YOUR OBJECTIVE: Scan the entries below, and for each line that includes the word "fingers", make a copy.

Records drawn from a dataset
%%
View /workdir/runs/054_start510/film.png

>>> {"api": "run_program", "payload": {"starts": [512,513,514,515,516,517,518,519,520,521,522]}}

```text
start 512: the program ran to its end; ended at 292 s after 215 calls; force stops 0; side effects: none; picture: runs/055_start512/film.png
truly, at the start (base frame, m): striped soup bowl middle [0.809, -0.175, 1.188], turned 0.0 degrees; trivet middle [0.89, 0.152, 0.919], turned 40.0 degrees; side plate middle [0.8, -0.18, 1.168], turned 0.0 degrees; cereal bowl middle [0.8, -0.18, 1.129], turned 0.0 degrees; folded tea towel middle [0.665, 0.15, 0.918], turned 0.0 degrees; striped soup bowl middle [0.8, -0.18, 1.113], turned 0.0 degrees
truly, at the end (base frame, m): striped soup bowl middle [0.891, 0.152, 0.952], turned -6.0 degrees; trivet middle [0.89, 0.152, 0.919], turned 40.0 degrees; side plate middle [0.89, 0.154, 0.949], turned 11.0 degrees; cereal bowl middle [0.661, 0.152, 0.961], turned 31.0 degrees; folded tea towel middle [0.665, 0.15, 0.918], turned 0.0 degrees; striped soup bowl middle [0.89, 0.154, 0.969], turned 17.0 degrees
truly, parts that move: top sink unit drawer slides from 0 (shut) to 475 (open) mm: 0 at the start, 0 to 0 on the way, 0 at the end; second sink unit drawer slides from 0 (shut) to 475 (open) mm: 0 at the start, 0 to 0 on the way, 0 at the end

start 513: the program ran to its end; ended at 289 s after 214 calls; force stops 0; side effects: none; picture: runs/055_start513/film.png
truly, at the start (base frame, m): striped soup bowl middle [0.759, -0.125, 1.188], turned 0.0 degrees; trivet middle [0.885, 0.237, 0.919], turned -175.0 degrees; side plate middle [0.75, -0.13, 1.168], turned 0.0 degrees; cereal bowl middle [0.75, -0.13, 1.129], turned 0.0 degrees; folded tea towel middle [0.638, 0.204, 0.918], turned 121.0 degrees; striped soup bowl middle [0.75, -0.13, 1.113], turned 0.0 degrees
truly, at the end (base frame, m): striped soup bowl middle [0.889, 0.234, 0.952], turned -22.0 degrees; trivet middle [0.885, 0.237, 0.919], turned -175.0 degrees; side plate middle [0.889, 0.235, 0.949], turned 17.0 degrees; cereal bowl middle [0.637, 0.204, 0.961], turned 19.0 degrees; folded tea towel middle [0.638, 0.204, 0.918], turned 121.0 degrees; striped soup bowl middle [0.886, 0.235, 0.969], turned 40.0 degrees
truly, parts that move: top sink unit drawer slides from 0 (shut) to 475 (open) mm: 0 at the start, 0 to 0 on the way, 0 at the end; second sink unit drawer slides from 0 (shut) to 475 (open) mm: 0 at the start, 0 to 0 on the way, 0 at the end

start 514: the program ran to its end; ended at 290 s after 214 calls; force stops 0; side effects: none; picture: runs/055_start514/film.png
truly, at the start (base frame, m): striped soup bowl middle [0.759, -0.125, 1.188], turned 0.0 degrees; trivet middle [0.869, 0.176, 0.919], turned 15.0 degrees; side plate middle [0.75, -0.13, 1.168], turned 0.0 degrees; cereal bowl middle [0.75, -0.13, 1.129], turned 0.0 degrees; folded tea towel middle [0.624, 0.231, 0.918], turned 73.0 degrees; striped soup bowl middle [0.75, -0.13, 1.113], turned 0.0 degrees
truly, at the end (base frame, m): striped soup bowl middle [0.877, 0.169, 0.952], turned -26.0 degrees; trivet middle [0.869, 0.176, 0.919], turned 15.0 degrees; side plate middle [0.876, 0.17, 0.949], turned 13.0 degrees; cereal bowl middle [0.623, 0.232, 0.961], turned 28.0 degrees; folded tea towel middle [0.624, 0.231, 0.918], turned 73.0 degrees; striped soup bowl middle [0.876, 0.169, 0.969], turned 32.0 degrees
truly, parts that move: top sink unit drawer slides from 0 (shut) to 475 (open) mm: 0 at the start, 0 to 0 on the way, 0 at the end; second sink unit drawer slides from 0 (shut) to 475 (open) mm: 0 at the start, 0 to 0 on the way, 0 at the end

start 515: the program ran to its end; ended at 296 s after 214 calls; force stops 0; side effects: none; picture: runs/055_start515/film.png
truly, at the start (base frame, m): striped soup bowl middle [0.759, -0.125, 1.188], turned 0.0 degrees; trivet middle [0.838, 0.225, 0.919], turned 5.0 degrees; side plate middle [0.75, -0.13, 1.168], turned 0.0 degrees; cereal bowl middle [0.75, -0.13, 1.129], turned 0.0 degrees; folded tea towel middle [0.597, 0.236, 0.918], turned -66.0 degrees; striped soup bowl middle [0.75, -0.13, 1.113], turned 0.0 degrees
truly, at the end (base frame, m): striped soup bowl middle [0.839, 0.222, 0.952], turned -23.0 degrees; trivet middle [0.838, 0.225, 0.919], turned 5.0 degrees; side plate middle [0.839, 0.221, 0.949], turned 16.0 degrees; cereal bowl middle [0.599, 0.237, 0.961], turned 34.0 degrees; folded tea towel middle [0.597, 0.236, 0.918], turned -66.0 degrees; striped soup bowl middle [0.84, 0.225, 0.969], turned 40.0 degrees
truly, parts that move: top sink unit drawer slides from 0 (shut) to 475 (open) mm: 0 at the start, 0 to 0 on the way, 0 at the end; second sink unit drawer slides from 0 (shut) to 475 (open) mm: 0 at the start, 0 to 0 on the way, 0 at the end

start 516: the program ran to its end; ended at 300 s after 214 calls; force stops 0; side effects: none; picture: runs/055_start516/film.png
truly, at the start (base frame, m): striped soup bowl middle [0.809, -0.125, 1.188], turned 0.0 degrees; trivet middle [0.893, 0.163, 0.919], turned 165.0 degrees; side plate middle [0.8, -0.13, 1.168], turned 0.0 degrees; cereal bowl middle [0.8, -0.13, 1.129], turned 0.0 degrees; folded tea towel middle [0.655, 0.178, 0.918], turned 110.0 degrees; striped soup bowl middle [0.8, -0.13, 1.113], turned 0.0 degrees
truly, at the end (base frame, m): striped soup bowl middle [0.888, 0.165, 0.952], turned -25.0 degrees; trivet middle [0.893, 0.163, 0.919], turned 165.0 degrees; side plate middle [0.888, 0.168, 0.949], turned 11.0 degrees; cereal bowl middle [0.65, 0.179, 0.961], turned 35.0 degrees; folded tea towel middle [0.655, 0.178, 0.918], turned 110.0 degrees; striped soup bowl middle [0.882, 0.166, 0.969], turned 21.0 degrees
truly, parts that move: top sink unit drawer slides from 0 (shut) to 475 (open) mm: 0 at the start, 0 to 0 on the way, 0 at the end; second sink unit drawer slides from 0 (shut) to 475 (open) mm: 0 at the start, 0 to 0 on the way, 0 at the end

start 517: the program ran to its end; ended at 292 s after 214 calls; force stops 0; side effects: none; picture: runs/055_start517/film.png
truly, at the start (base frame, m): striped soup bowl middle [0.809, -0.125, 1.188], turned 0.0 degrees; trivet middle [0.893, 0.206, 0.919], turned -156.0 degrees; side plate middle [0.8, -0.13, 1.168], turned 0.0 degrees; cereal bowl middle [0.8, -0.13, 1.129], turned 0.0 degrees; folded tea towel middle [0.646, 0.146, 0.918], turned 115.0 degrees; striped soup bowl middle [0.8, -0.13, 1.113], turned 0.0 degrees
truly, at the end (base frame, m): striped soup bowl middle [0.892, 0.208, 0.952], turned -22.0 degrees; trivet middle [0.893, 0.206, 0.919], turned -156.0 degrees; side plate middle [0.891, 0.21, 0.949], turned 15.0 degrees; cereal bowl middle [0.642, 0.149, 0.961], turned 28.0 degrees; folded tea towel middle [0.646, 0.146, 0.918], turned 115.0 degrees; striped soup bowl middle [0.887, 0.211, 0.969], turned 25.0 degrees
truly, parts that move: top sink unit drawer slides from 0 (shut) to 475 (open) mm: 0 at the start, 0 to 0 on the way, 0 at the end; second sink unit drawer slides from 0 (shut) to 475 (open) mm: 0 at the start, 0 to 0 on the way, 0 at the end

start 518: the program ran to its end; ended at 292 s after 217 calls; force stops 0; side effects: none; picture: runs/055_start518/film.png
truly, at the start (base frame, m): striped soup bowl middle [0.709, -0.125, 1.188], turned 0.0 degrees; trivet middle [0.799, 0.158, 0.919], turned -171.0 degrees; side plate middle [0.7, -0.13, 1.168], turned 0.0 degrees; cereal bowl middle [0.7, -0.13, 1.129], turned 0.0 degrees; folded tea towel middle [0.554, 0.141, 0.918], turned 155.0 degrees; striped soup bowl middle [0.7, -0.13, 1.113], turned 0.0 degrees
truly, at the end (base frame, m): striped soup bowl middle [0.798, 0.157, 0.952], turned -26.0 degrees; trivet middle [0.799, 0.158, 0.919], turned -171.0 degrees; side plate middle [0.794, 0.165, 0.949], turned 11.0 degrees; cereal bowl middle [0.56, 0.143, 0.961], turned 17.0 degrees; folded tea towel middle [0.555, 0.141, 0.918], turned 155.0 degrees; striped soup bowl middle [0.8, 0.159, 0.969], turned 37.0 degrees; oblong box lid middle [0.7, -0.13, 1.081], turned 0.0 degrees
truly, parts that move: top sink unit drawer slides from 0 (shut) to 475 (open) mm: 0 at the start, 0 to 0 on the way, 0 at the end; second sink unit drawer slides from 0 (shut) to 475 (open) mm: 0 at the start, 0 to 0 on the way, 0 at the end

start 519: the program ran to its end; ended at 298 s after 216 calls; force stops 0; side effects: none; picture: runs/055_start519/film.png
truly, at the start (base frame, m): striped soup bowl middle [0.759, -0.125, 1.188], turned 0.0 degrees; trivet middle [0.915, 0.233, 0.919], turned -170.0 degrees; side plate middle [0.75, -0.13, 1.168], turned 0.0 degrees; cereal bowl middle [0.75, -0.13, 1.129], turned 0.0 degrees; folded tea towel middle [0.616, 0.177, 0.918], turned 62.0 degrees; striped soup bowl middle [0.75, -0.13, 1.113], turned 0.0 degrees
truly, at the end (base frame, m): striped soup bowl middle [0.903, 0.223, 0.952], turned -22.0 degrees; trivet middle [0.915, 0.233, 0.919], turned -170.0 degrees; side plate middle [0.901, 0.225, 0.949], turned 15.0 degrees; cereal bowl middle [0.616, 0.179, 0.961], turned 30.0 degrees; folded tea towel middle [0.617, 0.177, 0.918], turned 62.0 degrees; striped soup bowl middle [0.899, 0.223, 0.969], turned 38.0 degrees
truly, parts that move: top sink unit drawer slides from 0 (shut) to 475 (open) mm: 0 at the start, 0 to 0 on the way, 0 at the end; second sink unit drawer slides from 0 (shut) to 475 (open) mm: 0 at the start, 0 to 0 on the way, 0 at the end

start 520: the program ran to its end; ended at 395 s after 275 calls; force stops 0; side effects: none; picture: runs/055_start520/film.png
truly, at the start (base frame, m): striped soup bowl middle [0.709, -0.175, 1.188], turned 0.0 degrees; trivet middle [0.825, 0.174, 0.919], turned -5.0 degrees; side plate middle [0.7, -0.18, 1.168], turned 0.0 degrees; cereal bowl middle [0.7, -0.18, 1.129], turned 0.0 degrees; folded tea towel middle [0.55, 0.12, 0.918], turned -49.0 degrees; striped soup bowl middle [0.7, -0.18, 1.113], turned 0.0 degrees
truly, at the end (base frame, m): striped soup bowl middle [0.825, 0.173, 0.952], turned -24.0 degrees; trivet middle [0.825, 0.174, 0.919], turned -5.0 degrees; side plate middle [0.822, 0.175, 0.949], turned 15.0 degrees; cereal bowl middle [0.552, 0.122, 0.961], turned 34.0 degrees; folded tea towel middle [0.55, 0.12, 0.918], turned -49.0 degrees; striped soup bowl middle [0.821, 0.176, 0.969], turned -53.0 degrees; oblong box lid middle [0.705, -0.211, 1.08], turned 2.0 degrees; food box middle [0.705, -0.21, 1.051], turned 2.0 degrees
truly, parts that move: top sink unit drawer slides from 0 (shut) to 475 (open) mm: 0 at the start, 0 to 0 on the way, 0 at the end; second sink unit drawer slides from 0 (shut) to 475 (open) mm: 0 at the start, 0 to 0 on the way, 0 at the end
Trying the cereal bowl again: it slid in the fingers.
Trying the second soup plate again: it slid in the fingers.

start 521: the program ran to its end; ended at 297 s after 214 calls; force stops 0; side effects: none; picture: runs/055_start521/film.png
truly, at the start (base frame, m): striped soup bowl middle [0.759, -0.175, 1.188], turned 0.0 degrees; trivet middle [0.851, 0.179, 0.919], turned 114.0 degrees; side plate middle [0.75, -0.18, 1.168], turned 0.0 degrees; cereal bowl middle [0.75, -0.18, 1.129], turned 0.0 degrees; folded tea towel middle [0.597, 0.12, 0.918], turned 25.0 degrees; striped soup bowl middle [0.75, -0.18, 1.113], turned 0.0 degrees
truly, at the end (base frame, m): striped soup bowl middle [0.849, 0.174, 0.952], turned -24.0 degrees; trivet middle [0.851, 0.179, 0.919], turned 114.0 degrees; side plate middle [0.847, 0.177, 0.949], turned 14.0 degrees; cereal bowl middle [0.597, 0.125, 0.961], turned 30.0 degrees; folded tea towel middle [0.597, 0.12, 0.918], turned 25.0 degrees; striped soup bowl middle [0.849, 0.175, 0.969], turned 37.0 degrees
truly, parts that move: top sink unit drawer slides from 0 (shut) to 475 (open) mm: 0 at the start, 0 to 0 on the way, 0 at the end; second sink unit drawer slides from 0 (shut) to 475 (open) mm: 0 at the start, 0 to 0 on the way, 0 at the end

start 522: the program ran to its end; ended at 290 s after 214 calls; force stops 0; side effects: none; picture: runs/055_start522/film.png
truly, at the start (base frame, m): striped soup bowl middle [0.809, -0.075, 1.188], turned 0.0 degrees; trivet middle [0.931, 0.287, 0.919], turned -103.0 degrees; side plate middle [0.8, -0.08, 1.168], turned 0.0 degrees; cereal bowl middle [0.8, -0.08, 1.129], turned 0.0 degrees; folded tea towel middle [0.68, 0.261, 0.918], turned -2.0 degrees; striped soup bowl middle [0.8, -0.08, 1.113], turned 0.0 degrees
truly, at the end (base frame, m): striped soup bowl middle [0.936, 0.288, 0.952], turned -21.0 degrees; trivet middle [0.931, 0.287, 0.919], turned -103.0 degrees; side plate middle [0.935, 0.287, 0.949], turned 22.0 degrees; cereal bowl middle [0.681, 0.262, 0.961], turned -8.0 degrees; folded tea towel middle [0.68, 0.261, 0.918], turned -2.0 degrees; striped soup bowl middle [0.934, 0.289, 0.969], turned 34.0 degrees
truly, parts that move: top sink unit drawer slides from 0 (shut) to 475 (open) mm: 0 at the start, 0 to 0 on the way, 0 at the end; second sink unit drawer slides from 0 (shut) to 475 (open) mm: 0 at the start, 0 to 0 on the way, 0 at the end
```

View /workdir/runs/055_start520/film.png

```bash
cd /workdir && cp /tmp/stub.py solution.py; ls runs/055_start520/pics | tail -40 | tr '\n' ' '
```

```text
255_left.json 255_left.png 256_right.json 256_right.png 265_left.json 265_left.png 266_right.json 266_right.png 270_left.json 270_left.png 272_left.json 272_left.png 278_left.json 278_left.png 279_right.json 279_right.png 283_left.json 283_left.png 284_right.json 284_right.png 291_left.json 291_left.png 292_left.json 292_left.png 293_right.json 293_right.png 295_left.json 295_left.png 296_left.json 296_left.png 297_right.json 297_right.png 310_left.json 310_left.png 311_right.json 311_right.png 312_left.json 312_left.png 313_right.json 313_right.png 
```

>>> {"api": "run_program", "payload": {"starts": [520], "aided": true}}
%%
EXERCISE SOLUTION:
Trying the cereal bowl again: it slid in the fingers.
Trying the second soup plate again: it slid in the fingers.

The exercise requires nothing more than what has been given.